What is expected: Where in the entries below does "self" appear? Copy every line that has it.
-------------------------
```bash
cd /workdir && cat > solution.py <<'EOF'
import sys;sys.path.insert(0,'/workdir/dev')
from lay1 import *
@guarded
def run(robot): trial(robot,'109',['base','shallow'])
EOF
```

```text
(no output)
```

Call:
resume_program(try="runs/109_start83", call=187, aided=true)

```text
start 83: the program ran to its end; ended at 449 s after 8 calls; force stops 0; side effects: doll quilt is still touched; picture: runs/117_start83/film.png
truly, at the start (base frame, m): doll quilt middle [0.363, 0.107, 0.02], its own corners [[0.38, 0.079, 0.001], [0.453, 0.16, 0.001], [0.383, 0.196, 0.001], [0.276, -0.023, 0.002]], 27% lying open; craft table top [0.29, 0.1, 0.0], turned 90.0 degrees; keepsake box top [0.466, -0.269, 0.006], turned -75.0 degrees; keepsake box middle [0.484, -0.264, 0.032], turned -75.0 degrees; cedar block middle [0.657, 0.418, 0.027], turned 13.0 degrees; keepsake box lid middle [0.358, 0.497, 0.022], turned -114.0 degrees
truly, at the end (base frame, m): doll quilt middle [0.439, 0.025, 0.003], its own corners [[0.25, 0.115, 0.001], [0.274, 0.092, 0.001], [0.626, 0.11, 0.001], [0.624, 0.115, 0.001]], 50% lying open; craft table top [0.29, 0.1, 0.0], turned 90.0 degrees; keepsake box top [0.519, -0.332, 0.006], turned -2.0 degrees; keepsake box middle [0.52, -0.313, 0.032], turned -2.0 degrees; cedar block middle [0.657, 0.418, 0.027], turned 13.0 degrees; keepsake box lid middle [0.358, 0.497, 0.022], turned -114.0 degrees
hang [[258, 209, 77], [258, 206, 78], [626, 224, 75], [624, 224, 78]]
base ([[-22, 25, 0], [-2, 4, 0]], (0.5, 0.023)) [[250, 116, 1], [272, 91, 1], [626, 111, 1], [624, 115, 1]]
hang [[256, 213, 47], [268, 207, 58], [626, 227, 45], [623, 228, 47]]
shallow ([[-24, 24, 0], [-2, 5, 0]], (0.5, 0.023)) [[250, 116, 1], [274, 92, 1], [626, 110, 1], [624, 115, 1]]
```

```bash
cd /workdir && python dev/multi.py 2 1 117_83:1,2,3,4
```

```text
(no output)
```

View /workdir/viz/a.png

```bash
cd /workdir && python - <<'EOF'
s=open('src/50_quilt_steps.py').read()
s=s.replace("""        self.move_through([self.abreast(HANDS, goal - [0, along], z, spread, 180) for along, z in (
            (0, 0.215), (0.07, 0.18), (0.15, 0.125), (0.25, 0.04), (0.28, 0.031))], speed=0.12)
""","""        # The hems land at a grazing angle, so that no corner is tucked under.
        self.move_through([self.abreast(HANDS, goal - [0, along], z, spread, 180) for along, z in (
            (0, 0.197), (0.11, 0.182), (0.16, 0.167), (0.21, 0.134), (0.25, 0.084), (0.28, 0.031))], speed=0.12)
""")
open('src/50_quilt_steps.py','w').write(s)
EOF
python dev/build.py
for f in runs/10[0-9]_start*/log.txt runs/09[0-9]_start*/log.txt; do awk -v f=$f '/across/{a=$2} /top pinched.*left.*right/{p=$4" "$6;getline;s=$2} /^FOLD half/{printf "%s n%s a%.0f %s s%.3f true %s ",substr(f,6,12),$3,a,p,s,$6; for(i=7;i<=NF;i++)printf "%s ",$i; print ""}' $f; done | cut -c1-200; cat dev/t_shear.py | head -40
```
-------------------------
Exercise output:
s=s.replace("""        self.move_through([self.abreast(HANDS, goal - [0, along], z, spread, 180) for along, z in (
        self.move_through([self.abreast(HANDS, goal - [0, along], z, spread, 180) for along, z in (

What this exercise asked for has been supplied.